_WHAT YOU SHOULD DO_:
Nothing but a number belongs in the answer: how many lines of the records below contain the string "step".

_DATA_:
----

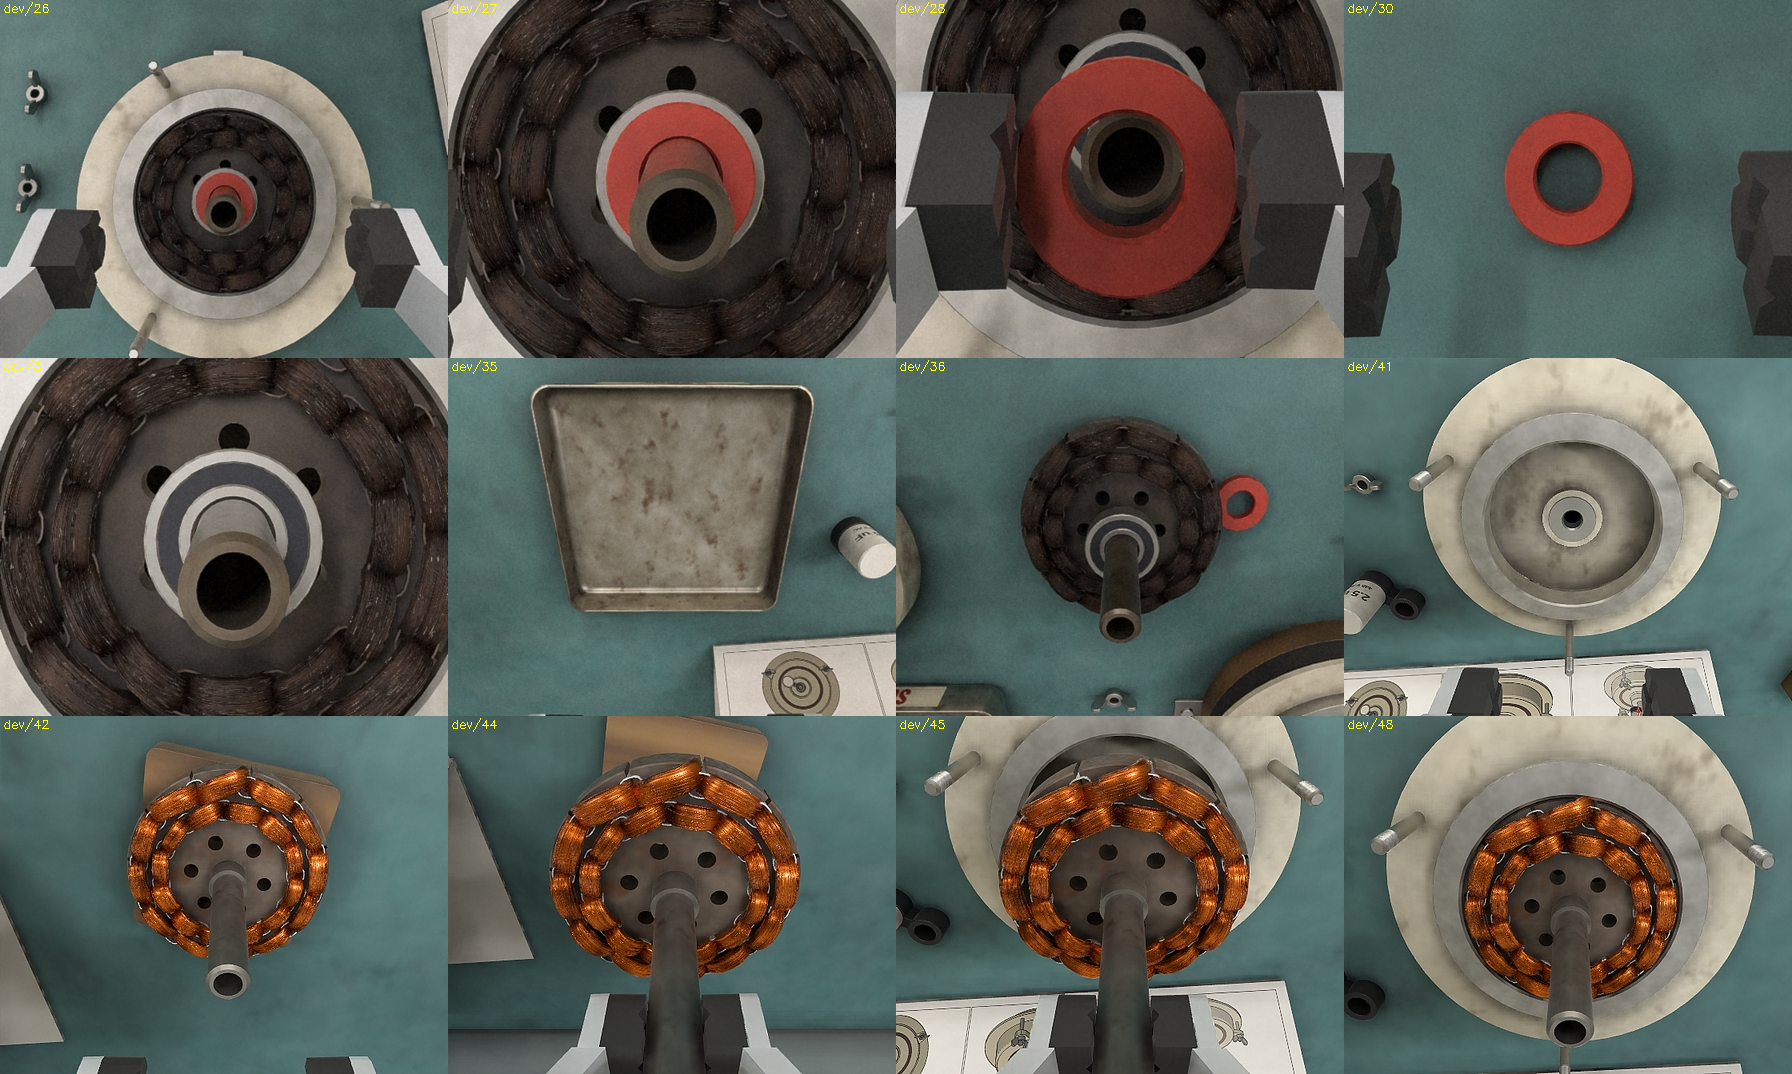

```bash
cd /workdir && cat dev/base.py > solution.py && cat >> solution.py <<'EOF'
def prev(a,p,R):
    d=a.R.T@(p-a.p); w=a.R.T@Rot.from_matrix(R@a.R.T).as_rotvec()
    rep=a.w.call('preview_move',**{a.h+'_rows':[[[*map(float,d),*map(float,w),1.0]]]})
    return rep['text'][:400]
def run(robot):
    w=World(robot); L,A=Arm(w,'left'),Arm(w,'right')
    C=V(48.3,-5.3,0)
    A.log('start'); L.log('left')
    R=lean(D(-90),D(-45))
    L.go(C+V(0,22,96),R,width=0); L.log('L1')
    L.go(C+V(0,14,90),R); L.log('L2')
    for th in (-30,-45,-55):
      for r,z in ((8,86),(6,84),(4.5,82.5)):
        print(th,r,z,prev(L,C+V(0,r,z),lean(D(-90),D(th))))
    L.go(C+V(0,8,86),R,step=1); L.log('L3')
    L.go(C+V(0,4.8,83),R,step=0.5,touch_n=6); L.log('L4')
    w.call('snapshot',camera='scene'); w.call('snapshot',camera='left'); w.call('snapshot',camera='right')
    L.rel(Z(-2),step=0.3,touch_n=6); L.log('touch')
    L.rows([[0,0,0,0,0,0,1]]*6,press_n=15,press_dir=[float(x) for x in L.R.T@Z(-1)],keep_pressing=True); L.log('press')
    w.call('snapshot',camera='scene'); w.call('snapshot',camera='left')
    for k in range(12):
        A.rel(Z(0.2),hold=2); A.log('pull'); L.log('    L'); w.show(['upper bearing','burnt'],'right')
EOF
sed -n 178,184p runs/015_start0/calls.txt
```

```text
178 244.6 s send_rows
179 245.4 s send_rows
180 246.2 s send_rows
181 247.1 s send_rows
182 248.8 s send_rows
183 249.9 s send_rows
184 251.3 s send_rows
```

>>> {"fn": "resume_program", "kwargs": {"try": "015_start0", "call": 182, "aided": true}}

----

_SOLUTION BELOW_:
3